"Mata waktu, mata sunyi: memanggil, menelan. Ceruk cinta yang haus warna. Ceruk perempuan. Malam ini aku akan tidur di matamu. Daun-daun celana berguguran di senja tersayang. Di senja tersayang daun-daun celana berguguran. Tangan kecil hujan menjatuhkan embun ke celah bibirmu, meraba demam pada lehermu, dan dengan takzim membuka kancing bajumu. Aduh sayang, jarak itu sebenarnya tak pernah ad…
Mari kita buka apa isi kaleng Khong Guan ini: biskuit peyek keripik ampiang atau renginang? Simsalabim. Buka! Isinya ternyata ponsel kartu ATM tiket voucher obat jimat dan kepingan-kepingan rindu yang sudah membatu.

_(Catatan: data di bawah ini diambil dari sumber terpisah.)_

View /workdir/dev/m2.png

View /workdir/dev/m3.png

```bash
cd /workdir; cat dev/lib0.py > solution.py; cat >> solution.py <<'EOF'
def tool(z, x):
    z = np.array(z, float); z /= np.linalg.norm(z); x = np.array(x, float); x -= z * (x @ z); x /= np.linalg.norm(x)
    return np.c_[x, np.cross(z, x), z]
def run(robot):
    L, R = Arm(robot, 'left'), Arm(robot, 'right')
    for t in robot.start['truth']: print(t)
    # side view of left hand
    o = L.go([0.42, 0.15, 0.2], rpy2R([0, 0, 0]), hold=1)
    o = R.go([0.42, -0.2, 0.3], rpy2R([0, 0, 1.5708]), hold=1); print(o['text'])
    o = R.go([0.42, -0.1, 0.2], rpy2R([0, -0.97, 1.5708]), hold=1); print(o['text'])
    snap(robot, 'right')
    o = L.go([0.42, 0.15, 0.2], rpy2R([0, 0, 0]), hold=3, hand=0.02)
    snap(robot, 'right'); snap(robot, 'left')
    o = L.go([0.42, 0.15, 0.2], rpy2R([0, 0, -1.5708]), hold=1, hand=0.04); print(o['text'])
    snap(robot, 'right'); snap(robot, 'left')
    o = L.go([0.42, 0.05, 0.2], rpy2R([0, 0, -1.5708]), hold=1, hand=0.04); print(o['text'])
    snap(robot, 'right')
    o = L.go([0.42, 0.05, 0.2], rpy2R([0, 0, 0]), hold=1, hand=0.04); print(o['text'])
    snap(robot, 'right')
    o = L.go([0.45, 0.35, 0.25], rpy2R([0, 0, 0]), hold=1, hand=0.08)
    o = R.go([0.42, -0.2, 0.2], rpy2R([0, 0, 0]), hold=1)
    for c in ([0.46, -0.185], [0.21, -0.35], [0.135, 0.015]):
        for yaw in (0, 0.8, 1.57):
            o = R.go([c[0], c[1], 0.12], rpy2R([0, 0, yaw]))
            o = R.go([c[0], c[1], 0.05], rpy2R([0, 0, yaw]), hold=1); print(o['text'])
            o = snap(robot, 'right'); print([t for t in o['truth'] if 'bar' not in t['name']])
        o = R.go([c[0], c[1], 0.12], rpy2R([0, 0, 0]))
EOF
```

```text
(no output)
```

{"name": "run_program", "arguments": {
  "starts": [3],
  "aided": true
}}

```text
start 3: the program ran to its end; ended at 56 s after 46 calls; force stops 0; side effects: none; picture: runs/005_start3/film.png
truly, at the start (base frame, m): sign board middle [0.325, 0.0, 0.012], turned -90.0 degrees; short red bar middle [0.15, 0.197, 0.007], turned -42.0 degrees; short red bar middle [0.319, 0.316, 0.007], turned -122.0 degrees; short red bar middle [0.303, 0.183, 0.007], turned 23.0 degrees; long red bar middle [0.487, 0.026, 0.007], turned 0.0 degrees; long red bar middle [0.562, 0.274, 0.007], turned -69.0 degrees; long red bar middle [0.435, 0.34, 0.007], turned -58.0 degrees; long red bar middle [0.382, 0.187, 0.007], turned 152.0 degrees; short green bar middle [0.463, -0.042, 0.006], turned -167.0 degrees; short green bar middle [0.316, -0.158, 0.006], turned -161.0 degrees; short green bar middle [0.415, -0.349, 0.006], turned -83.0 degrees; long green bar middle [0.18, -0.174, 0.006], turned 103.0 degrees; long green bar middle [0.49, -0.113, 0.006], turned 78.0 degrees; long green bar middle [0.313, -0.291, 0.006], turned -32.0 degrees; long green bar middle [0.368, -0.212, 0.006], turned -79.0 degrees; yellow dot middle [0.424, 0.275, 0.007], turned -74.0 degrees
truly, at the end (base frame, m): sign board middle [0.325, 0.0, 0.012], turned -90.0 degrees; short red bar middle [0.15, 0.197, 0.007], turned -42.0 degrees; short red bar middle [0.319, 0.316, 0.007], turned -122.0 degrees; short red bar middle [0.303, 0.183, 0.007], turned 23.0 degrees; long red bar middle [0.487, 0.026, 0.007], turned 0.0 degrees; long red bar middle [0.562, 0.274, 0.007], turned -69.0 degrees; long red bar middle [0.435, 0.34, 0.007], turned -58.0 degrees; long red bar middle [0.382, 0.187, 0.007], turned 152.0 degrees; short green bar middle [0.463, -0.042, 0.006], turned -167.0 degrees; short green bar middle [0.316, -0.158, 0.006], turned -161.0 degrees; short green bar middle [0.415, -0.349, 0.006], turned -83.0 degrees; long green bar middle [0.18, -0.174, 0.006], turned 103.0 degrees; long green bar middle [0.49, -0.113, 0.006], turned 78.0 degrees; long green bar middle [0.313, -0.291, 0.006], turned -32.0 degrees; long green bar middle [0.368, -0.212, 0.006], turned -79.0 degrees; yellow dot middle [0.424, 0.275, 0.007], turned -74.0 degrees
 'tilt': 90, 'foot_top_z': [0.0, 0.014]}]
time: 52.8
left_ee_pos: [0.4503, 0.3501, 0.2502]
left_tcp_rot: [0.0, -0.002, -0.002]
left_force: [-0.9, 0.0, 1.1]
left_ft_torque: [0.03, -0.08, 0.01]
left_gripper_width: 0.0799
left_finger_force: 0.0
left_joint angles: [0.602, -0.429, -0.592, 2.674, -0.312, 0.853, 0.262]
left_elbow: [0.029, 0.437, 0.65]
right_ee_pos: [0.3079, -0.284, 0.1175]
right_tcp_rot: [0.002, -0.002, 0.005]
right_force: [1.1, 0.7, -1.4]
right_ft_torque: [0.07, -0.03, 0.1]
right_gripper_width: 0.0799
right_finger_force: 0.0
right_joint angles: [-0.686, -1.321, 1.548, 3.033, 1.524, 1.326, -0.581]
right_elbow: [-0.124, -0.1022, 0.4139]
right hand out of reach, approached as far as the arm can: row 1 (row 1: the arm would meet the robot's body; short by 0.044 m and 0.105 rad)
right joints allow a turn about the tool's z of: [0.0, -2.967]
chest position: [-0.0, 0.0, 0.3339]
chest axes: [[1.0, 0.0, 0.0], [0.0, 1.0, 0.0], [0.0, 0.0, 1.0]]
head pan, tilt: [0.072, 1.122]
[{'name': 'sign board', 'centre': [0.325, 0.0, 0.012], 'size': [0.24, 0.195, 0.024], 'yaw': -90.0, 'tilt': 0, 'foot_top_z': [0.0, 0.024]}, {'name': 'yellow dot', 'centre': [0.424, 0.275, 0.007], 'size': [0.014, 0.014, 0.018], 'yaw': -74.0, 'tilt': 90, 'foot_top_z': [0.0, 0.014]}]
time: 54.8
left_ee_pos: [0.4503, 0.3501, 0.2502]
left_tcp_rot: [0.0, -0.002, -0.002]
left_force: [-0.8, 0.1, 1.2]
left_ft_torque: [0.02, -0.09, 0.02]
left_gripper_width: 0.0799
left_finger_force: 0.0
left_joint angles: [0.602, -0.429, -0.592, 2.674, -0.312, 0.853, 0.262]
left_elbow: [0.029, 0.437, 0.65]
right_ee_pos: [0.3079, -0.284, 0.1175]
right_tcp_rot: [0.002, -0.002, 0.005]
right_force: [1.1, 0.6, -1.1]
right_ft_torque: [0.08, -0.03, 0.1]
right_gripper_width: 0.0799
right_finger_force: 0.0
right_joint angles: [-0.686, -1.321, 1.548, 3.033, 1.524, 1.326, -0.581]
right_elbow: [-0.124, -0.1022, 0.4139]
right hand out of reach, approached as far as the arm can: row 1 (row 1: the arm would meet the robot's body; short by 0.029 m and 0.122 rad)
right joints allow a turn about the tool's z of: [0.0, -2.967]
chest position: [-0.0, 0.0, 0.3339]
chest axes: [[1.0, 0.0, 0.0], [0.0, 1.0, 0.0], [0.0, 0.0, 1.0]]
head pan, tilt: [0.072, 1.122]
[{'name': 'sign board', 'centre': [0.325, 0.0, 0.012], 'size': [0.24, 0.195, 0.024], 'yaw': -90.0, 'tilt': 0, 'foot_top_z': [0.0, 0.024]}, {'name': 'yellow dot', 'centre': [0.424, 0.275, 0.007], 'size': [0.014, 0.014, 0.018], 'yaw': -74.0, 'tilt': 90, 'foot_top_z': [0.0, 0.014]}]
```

Inilah buku pilihan puisi dari penyair kelahiran Sukabumi, Jawa Barat, Joko Pinurbo atau dikenal sebagai Jokpin. Buku yang judulnya merupakan salah satu frasa dalam sajak ""Puasa"" (2007) ini memuat 121 puisi dari kurun 1989-2012. Pada halaman 152, Jokpin berpuisi : Dari kamar mandi yang jauh dan sunyi saya ucapkan Selamat Menunaikan Ibadah Puisi.